Re: Windows 11 will _enforce_ Secure Boot

No not OpenBSD's thinking, the actual definition which goes back more than a few decades:

https://en.m.wikipedia.org/wiki/Binary_large_object

I don't place much faith in belief systems surrounding GNU/FSF.  Device firmware is just a fact of life  - some implementations are acceptable others are bad, some more are utter crap. But unless you have the money and resources to develop your own hardware, we're stuck with x86.  I think that situation is positively win, win for Microsoft.  Linux and 'BSD users stranded on old hardware, while it continues this latest "embrace" phase.

While we're talking "beliefs" I have the firm conviction that the new Microsoft is far more dangerous to free software than the old.

MS have been working on WSL/WSL2, Azure, etc for many years.
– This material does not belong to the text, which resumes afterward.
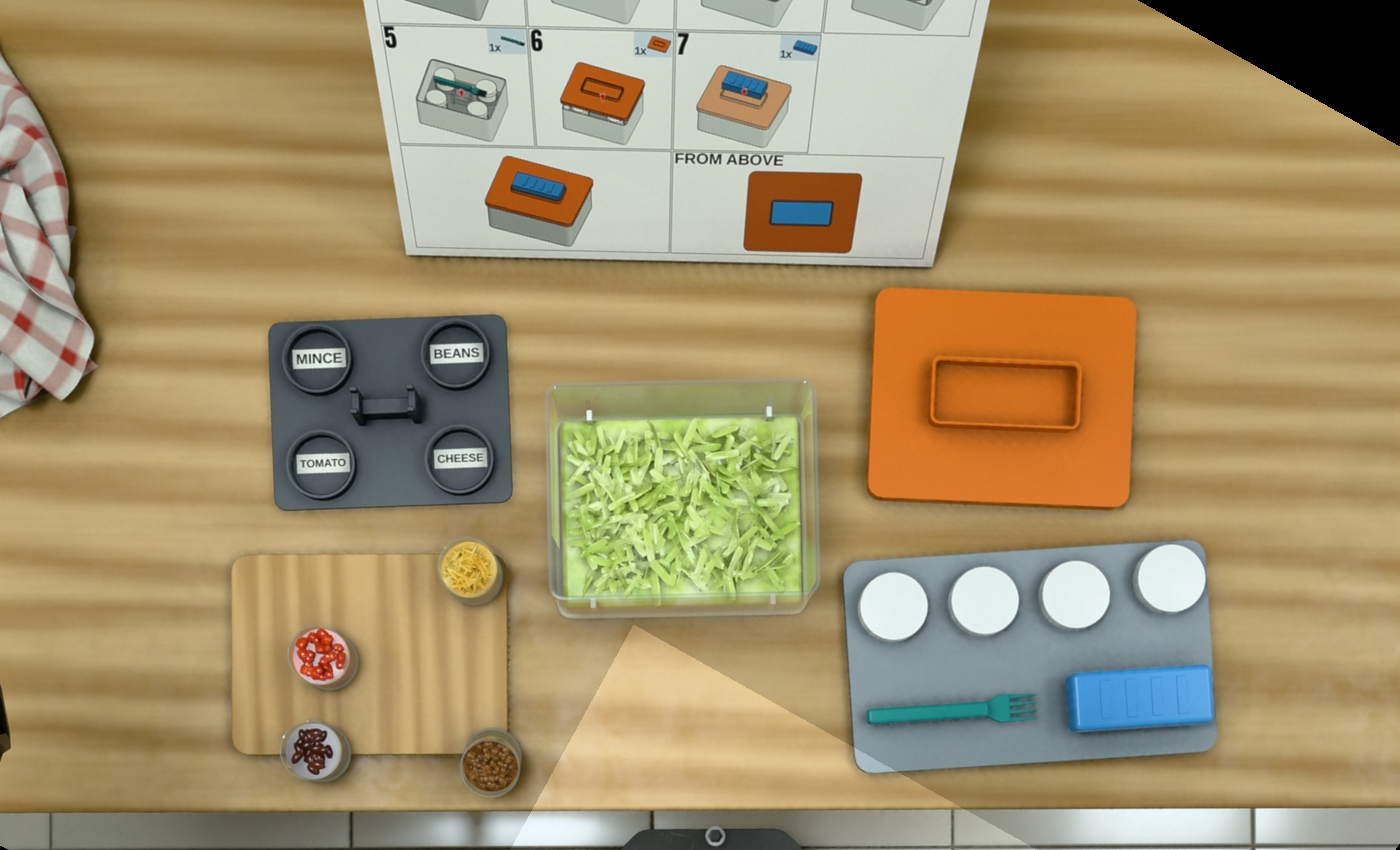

All of those products are about /not/ running a Linux OS on bare metal but on proprietary software owned ad controlled by Microsoft. Its takeover of the github platform and other acquisitions are all part of the same strategy.

Hardware is "intellectual property". To maintain a competitive advantage there are "trade secrets". The hardware you use was developed by corporations who seek to profit from it

"All rights reserved" refers to copyright - it has nothing to do with software licensing.

The MIT license would not stop e.g. Intel from taking Nvidia's code, which they have spent billions and decades of research on, and just incorporating it in their own products - decreasing Nvidia's advantage in that market and share value. tl;dr - they won't do that.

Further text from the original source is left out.